His partner-in-crime Saghir Afzal was ordered to pay £29,276,565 by Southwark Crown Court but that amount is outstanding adding an additional 10 years to his now 23-year sentence.

McGarry also paid a total of £157,342.87 in accrued interest, as he exceeded the six-month deadline by several months following the decision at Southwark Crown Court on 30 August 2012.

Ian Mark McGarry was sentenced in June 2011 to 6.5 years in prison for offences of conspiracy to obtain money transfers by deception and obtaining money transfers by deception.

In one of the biggest UK frauds ever, the chartered surveyor and property investor partners were jailed for a total of 20 years after admitting their roles in a £50m commercial mortgage fraud.

Ian McGarry, a former chartered surveyor and director at Dunlop Haywards Lorenz, from Hertfordshire, and Saghir Ahmed Afzal, from Birmingham, were sentenced to seven and 13 years’ imprisonment respectively.

In sentencing, Judge Beddoe said Afzal had headed up with his brother a “massive and carefully orchestrated confidence trick” over two years. The judge said very little of the money has been recovered and that the value of the fraud meant that the case was off the scale in terms of the sentencing guidelines for fraud cases.

Several aggravating features impacted the sentence handed down to Saghir Afzal, added the judge including the fact that Saghir Afzal personally benefited from the fraud and sent over £26m to Pakistan, where it remains under his control, or that of his brother Nisar Ahmed Afzal.
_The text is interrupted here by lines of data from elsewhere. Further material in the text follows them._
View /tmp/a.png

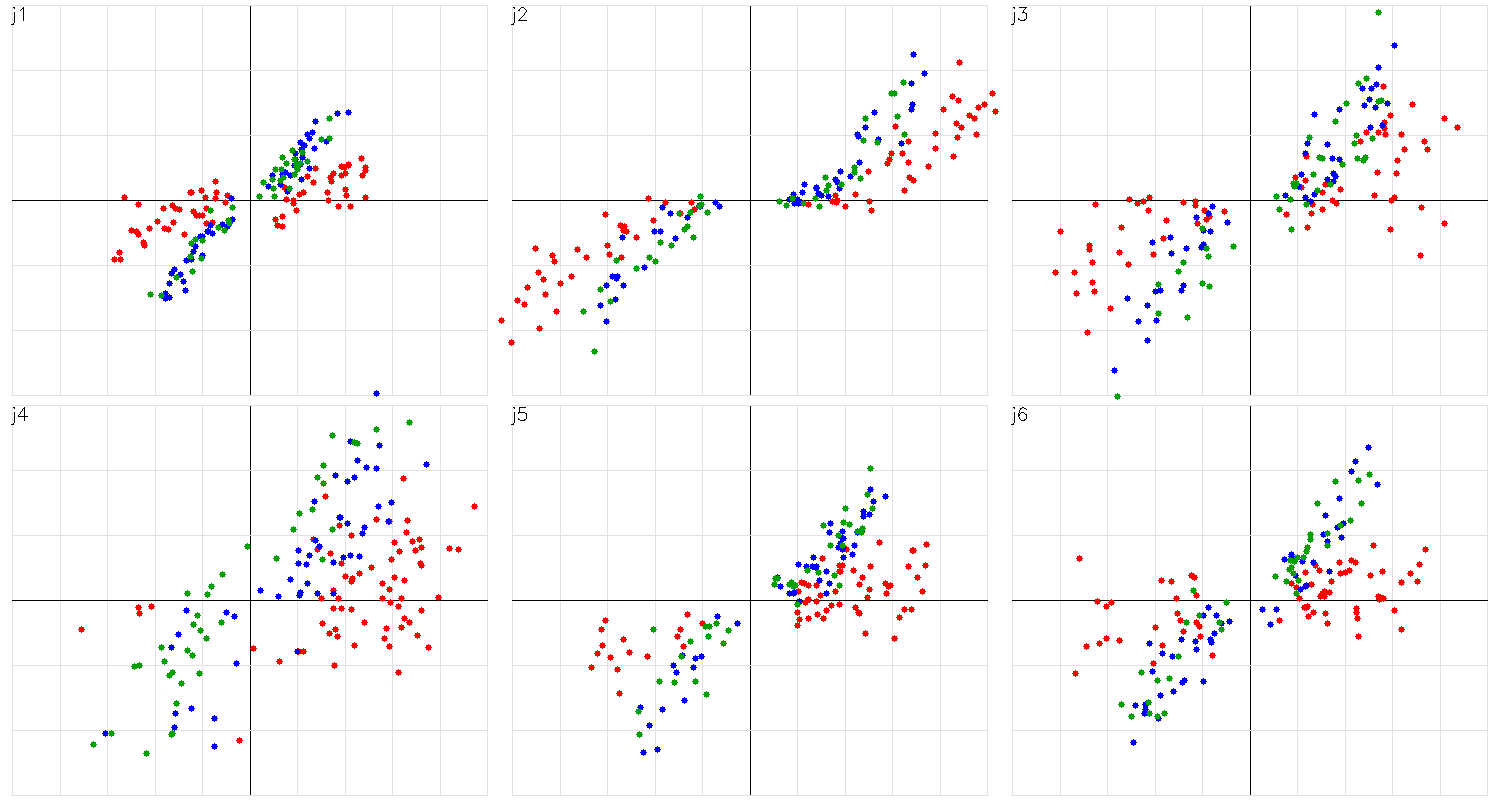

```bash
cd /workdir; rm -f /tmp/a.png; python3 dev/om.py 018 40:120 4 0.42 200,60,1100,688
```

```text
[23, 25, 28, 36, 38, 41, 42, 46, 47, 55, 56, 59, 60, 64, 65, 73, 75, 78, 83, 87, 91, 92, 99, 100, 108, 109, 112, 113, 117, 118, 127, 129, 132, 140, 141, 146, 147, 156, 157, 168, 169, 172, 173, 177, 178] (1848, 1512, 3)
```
The close partnership between the Afzal brothers meant their roles in the fraud could not be distinguished. A warrant for the arrest of Nisar Ahmed Afzal is still outstanding.

The judge described McGarry as “vital” to the fraud, which could not have been orchestrated without him, and branded his involvement as motivated by “rampant greed”.

The long running investigation began in 2006 when an anonymous tip off brought it to the attention of the West Midlands Police. Due to the scale and complexity of the case, it was referred to the Serious Fraud Office (SFO).

McGarry produced a valuation of £16m on a property in Aston, Birmingham, based on the understanding that three tenants had been lined up, against £10.5m with vacant possession. However, an investigation found the proposed new leases were bogus and the true vacant valuation of the property was £1.5m.

The firm that bought the property, Goldgrade Properties, defaulted on the loan and has subsequently been dissolved.